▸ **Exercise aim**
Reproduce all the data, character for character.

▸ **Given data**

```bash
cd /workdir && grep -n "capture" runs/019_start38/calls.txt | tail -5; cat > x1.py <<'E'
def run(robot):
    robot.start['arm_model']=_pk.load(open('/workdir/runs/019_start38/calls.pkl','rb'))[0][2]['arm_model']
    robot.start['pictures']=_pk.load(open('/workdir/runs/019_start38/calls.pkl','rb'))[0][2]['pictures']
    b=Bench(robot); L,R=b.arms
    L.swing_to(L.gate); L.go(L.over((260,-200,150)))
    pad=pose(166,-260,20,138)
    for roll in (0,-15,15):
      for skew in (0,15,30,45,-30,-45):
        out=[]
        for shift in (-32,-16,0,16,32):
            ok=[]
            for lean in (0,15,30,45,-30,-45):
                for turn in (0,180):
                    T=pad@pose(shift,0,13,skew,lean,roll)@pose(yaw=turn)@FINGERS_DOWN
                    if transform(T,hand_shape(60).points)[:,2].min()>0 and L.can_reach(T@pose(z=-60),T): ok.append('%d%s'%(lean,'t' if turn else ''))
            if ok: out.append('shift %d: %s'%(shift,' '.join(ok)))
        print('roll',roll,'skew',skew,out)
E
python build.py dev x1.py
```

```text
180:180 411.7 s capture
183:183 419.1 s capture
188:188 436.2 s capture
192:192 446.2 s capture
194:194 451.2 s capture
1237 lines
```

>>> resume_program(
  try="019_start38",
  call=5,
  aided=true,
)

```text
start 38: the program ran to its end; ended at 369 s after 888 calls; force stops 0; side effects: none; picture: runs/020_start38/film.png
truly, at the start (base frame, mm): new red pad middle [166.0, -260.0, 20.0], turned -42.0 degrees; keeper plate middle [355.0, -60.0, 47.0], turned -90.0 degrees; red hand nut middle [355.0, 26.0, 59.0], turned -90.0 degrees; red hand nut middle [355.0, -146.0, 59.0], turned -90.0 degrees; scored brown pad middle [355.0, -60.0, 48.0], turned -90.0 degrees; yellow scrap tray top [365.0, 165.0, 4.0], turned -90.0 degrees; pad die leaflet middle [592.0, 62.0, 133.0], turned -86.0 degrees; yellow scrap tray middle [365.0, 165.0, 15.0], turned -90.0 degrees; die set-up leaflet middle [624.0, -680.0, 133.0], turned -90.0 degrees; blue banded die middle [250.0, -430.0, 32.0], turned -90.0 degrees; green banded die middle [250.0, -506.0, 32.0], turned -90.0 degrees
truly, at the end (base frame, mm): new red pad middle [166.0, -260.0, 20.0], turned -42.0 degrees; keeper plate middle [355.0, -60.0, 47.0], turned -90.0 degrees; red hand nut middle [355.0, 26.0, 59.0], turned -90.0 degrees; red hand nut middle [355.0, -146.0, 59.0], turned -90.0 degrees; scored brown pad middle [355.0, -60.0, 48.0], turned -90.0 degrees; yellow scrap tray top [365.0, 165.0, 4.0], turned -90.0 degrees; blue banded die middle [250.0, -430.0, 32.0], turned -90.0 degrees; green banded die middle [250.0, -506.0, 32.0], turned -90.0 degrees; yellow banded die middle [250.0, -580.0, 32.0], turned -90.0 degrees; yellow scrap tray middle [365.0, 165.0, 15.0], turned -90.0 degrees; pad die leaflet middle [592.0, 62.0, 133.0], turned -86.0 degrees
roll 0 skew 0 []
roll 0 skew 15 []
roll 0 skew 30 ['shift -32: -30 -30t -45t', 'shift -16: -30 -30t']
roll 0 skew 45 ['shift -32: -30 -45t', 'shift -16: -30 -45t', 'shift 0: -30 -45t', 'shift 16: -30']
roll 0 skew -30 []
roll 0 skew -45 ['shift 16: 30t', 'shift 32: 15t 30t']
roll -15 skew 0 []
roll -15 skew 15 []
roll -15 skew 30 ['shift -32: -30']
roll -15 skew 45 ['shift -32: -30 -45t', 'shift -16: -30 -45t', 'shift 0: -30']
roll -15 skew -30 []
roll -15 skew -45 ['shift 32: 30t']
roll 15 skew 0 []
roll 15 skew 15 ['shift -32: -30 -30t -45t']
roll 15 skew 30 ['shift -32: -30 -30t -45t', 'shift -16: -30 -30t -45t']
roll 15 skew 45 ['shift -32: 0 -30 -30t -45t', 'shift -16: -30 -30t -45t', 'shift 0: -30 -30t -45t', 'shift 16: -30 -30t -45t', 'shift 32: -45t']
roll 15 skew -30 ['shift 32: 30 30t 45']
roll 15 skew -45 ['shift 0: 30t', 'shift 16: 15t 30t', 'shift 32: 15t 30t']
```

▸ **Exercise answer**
```bash
cd /workdir && grep -n "capture" runs/019_start38/calls.txt | tail -5; cat > x1.py <<'E'
def run(robot):
    robot.start['arm_model']=_pk.load(open('/workdir/runs/019_start38/calls.pkl','rb'))[0][2]['arm_model']
    robot.start['pictures']=_pk.load(open('/workdir/runs/019_start38/calls.pkl','rb'))[0][2]['pictures']
    b=Bench(robot); L,R=b.arms
    L.swing_to(L.gate); L.go(L.over((260,-200,150)))
    pad=pose(166,-260,20,138)
    for roll in (0,-15,15):
      for skew in (0,15,30,45,-30,-45):
        out=[]
        for shift in (-32,-16,0,16,32):
            ok=[]
            for lean in (0,15,30,45,-30,-45):
                for turn in (0,180):
                    T=pad@pose(shift,0,13,skew,lean,roll)@pose(yaw=turn)@FINGERS_DOWN
                    if transform(T,hand_shape(60).points)[:,2].min()>0 and L.can_reach(T@pose(z=-60),T): ok.append('%d%s'%(lean,'t' if turn else ''))
            if ok: out.append('shift %d: %s'%(shift,' '.join(ok)))
        print('roll',roll,'skew',skew,out)
E
python build.py dev x1.py
```

```text
180:180 411.7 s capture
183:183 419.1 s capture
188:188 436.2 s capture
192:192 446.2 s capture
194:194 451.2 s capture
1237 lines
```

>>> resume_program(
  try="019_start38",
  call=5,
  aided=true,
)

```text
start 38: the program ran to its end; ended at 369 s after 888 calls; force stops 0; side effects: none; picture: runs/020_start38/film.png
truly, at the start (base frame, mm): new red pad middle [166.0, -260.0, 20.0], turned -42.0 degrees; keeper plate middle [355.0, -60.0, 47.0], turned -90.0 degrees; red hand nut middle [355.0, 26.0, 59.0], turned -90.0 degrees; red hand nut middle [355.0, -146.0, 59.0], turned -90.0 degrees; scored brown pad middle [355.0, -60.0, 48.0], turned -90.0 degrees; yellow scrap tray top [365.0, 165.0, 4.0], turned -90.0 degrees; pad die leaflet middle [592.0, 62.0, 133.0], turned -86.0 degrees; yellow scrap tray middle [365.0, 165.0, 15.0], turned -90.0 degrees; die set-up leaflet middle [624.0, -680.0, 133.0], turned -90.0 degrees; blue banded die middle [250.0, -430.0, 32.0], turned -90.0 degrees; green banded die middle [250.0, -506.0, 32.0], turned -90.0 degrees
truly, at the end (base frame, mm): new red pad middle [166.0, -260.0, 20.0], turned -42.0 degrees; keeper plate middle [355.0, -60.0, 47.0], turned -90.0 degrees; red hand nut middle [355.0, 26.0, 59.0], turned -90.0 degrees; red hand nut middle [355.0, -146.0, 59.0], turned -90.0 degrees; scored brown pad middle [355.0, -60.0, 48.0], turned -90.0 degrees; yellow scrap tray top [365.0, 165.0, 4.0], turned -90.0 degrees; blue banded die middle [250.0, -430.0, 32.0], turned -90.0 degrees; green banded die middle [250.0, -506.0, 32.0], turned -90.0 degrees; yellow banded die middle [250.0, -580.0, 32.0], turned -90.0 degrees; yellow scrap tray middle [365.0, 165.0, 15.0], turned -90.0 degrees; pad die leaflet middle [592.0, 62.0, 133.0], turned -86.0 degrees
roll 0 skew 0 []
roll 0 skew 15 []
roll 0 skew 30 ['shift -32: -30 -30t -45t', 'shift -16: -30 -30t']
roll 0 skew 45 ['shift -32: -30 -45t', 'shift -16: -30 -45t', 'shift 0: -30 -45t', 'shift 16: -30']
roll 0 skew -30 []
roll 0 skew -45 ['shift 16: 30t', 'shift 32: 15t 30t']
roll -15 skew 0 []
roll -15 skew 15 []
roll -15 skew 30 ['shift -32: -30']
roll -15 skew 45 ['shift -32: -30 -45t', 'shift -16: -30 -45t', 'shift 0: -30']
roll -15 skew -30 []
roll -15 skew -45 ['shift 32: 30t']
roll 15 skew 0 []
roll 15 skew 15 ['shift -32: -30 -30t -45t']
roll 15 skew 30 ['shift -32: -30 -30t -45t', 'shift -16: -30 -30t -45t']
roll 15 skew 45 ['shift -32: 0 -30 -30t -45t', 'shift -16: -30 -30t -45t', 'shift 0: -30 -30t -45t', 'shift 16: -30 -30t -45t', 'shift 32: -45t']
roll 15 skew -30 ['shift 32: 30 30t 45']
roll 15 skew -45 ['shift 0: 30t', 'shift 16: 15t 30t', 'shift 32: 15t 30t']
```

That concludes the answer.